Cardioversion is considered safe, but it’s not risk-free. The most serious concern is stroke. A large nationwide study found that about 1% of patients experienced a stroke within the year following elective cardioversion. The risk is concentrated in the first two weeks after the procedure, when stroke rates are roughly seven and a half times higher than during the rest of the year. This is precisely why the blood-thinning protocol before and after the procedure is so important.

Other possible complications include skin irritation or mild burns at the electrode pad sites, and in rare cases, the heart can briefly pause after the shock before resuming its normal rhythm. Some people experience a temporary drop in blood pressure from the sedation. There’s also a chance the procedure simply doesn’t work, or that it works initially but the abnormal rhythm returns days to weeks later.

Recovery After Cardioversion

Because you receive sedation, you’ll feel drowsy afterward and won’t be able to drive for 24 hours. You’ll need a responsible adult to take you home. Most people feel back to normal within a day or so, though some notice mild chest soreness where the pads were placed. Your doctor will let you know when you can return to work and normal activities, which for many people is the next day.

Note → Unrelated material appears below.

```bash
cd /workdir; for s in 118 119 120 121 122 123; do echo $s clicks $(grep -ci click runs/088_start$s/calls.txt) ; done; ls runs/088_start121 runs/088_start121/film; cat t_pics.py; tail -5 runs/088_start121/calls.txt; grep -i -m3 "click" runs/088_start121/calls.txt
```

The weeks after cardioversion matter as much as the procedure itself. You’ll stay on blood thinners for at least four weeks, and your doctor may prescribe an antiarrhythmic medication to help your heart maintain its restored rhythm. Even with these precautions, atrial fibrillation recurs in a significant number of people over time, and some may need repeat cardioversion or alternative treatments like catheter ablation down the line.